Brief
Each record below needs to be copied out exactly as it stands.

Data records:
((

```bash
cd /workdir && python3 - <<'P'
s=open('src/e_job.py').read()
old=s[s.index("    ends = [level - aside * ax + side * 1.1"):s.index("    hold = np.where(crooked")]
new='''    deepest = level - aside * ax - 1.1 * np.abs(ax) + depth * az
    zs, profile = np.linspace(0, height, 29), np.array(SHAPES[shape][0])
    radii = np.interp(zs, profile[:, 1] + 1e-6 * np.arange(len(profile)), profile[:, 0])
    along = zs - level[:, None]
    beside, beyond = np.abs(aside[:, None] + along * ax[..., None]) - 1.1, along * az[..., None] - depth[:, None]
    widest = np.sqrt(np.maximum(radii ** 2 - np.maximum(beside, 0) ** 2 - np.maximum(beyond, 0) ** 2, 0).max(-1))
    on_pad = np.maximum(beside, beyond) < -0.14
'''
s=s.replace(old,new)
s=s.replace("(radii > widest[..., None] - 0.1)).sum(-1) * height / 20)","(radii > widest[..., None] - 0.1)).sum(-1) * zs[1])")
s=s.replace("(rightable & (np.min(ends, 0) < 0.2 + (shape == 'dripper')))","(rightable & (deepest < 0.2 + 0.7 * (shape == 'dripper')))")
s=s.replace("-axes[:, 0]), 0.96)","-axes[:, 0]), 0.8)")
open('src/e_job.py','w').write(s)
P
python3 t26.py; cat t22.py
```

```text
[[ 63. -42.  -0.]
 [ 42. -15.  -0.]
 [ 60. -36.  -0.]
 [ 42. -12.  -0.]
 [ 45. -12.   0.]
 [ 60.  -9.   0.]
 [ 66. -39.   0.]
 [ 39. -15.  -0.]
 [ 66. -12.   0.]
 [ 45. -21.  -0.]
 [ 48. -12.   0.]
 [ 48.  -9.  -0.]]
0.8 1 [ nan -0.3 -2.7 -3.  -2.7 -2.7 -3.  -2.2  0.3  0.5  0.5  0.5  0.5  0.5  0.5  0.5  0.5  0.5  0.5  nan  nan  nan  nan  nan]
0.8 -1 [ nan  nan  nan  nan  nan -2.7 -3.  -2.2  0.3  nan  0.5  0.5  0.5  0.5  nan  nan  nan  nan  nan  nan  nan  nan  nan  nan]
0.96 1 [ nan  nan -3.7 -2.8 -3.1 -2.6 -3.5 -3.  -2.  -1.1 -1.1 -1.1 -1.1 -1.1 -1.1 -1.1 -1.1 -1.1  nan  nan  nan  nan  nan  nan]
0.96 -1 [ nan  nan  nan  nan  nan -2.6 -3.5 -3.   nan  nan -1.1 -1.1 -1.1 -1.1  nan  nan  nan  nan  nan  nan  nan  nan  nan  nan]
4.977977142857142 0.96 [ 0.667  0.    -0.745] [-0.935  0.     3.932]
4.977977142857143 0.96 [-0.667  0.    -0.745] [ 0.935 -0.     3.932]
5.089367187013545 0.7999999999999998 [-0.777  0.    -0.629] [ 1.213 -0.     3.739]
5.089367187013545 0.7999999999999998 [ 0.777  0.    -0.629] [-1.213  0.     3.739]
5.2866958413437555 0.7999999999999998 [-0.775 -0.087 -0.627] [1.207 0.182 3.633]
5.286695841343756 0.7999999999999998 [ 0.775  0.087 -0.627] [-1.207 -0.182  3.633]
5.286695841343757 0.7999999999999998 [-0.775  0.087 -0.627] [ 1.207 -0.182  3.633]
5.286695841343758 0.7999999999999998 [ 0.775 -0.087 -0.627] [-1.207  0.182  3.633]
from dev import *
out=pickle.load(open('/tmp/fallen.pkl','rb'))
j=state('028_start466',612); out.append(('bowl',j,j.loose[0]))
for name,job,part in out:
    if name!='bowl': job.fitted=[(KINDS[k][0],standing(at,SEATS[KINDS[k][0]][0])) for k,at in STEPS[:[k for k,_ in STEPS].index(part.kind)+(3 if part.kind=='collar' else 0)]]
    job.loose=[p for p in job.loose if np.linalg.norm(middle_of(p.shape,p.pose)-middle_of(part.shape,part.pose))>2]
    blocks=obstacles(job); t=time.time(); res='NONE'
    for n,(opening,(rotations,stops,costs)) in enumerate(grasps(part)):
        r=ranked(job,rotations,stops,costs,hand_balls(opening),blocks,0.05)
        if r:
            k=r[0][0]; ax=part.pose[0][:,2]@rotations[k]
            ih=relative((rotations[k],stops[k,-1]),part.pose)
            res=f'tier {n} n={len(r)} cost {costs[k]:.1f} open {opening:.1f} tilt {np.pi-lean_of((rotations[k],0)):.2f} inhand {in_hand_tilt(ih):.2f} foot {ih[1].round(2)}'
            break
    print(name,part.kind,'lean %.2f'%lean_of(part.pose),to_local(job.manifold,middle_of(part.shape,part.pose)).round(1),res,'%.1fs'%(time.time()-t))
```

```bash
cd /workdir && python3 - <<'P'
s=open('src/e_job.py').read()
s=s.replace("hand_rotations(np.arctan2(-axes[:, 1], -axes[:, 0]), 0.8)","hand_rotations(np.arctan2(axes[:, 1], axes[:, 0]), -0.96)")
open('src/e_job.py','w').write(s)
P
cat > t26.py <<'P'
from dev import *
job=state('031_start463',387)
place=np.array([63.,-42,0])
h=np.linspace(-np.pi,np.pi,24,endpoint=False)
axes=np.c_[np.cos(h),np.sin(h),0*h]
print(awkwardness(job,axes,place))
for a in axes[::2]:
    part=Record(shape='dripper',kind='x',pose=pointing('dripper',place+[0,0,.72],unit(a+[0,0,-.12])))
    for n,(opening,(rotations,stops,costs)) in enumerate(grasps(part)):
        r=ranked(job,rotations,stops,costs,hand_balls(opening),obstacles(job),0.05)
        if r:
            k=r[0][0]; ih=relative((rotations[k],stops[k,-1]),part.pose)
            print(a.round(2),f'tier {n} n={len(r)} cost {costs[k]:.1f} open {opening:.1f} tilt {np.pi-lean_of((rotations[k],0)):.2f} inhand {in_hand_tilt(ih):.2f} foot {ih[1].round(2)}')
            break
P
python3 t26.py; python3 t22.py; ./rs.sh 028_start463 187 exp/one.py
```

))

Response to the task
```bash
cd /workdir && python3 - <<'P'
s=open('src/e_job.py').read()
old=s[s.index("    ends = [level - aside * ax + side * 1.1"):s.index("    hold = np.where(crooked")]
new='''    deepest = level - aside * ax - 1.1 * np.abs(ax) + depth * az
    zs, profile = np.linspace(0, height, 29), np.array(SHAPES[shape][0])
    radii = np.interp(zs, profile[:, 1] + 1e-6 * np.arange(len(profile)), profile[:, 0])
    along = zs - level[:, None]
    beside, beyond = np.abs(aside[:, None] + along * ax[..., None]) - 1.1, along * az[..., None] - depth[:, None]
    widest = np.sqrt(np.maximum(radii ** 2 - np.maximum(beside, 0) ** 2 - np.maximum(beyond, 0) ** 2, 0).max(-1))
    on_pad = np.maximum(beside, beyond) < -0.14
'''
s=s.replace(old,new)
s=s.replace("(radii > widest[..., None] - 0.1)).sum(-1) * height / 20)","(radii > widest[..., None] - 0.1)).sum(-1) * zs[1])")
s=s.replace("(rightable & (np.min(ends, 0) < 0.2 + (shape == 'dripper')))","(rightable & (deepest < 0.2 + 0.7 * (shape == 'dripper')))")
s=s.replace("-axes[:, 0]), 0.96)","-axes[:, 0]), 0.8)")
open('src/e_job.py','w').write(s)
P
python3 t26.py; cat t22.py
```

```text
[[ 63. -42.  -0.]
 [ 42. -15.  -0.]
 [ 60. -36.  -0.]
 [ 42. -12.  -0.]
 [ 45. -12.   0.]
 [ 60.  -9.   0.]
 [ 66. -39.   0.]
 [ 39. -15.  -0.]
 [ 66. -12.   0.]
 [ 45. -21.  -0.]
 [ 48. -12.   0.]
 [ 48.  -9.  -0.]]
0.8 1 [ nan -0.3 -2.7 -3.  -2.7 -2.7 -3.  -2.2  0.3  0.5  0.5  0.5  0.5  0.5  0.5  0.5  0.5  0.5  0.5  nan  nan  nan  nan  nan]
0.8 -1 [ nan  nan  nan  nan  nan -2.7 -3.  -2.2  0.3  nan  0.5  0.5  0.5  0.5  nan  nan  nan  nan  nan  nan  nan  nan  nan  nan]
0.96 1 [ nan  nan -3.7 -2.8 -3.1 -2.6 -3.5 -3.  -2.  -1.1 -1.1 -1.1 -1.1 -1.1 -1.1 -1.1 -1.1 -1.1  nan  nan  nan  nan  nan  nan]
0.96 -1 [ nan  nan  nan  nan  nan -2.6 -3.5 -3.   nan  nan -1.1 -1.1 -1.1 -1.1  nan  nan  nan  nan  nan  nan  nan  nan  nan  nan]
4.977977142857142 0.96 [ 0.667  0.    -0.745] [-0.935  0.     3.932]
4.977977142857143 0.96 [-0.667  0.    -0.745] [ 0.935 -0.     3.932]
5.089367187013545 0.7999999999999998 [-0.777  0.    -0.629] [ 1.213 -0.     3.739]
5.089367187013545 0.7999999999999998 [ 0.777  0.    -0.629] [-1.213  0.     3.739]
5.2866958413437555 0.7999999999999998 [-0.775 -0.087 -0.627] [1.207 0.182 3.633]
5.286695841343756 0.7999999999999998 [ 0.775  0.087 -0.627] [-1.207 -0.182  3.633]
5.286695841343757 0.7999999999999998 [-0.775  0.087 -0.627] [ 1.207 -0.182  3.633]
5.286695841343758 0.7999999999999998 [ 0.775 -0.087 -0.627] [-1.207  0.182  3.633]
from dev import *
out=pickle.load(open('/tmp/fallen.pkl','rb'))
j=state('028_start466',612); out.append(('bowl',j,j.loose[0]))
for name,job,part in out:
    if name!='bowl': job.fitted=[(KINDS[k][0],standing(at,SEATS[KINDS[k][0]][0])) for k,at in STEPS[:[k for k,_ in STEPS].index(part.kind)+(3 if part.kind=='collar' else 0)]]
    job.loose=[p for p in job.loose if np.linalg.norm(middle_of(p.shape,p.pose)-middle_of(part.shape,part.pose))>2]
    blocks=obstacles(job); t=time.time(); res='NONE'
    for n,(opening,(rotations,stops,costs)) in enumerate(grasps(part)):
        r=ranked(job,rotations,stops,costs,hand_balls(opening),blocks,0.05)
        if r:
            k=r[0][0]; ax=part.pose[0][:,2]@rotations[k]
            ih=relative((rotations[k],stops[k,-1]),part.pose)
            res=f'tier {n} n={len(r)} cost {costs[k]:.1f} open {opening:.1f} tilt {np.pi-lean_of((rotations[k],0)):.2f} inhand {in_hand_tilt(ih):.2f} foot {ih[1].round(2)}'
            break
    print(name,part.kind,'lean %.2f'%lean_of(part.pose),to_local(job.manifold,middle_of(part.shape,part.pose)).round(1),res,'%.1fs'%(time.time()-t))
```

```bash
cd /workdir && python3 - <<'P'
s=open('src/e_job.py').read()
s=s.replace("hand_rotations(np.arctan2(-axes[:, 1], -axes[:, 0]), 0.8)","hand_rotations(np.arctan2(axes[:, 1], axes[:, 0]), -0.96)")
open('src/e_job.py','w').write(s)
P
cat > t26.py <<'P'
from dev import *
job=state('031_start463',387)
place=np.array([63.,-42,0])
h=np.linspace(-np.pi,np.pi,24,endpoint=False)
axes=np.c_[np.cos(h),np.sin(h),0*h]
print(awkwardness(job,axes,place))
for a in axes[::2]:
    part=Record(shape='dripper',kind='x',pose=pointing('dripper',place+[0,0,.72],unit(a+[0,0,-.12])))
    for n,(opening,(rotations,stops,costs)) in enumerate(grasps(part)):
        r=ranked(job,rotations,stops,costs,hand_balls(opening),obstacles(job),0.05)
        if r:
            k=r[0][0]; ih=relative((rotations[k],stops[k,-1]),part.pose)
            print(a.round(2),f'tier {n} n={len(r)} cost {costs[k]:.1f} open {opening:.1f} tilt {np.pi-lean_of((rotations[k],0)):.2f} inhand {in_hand_tilt(ih):.2f} foot {ih[1].round(2)}')
            break
P
python3 t26.py; python3 t22.py; ./rs.sh 028_start463 187 exp/one.py
```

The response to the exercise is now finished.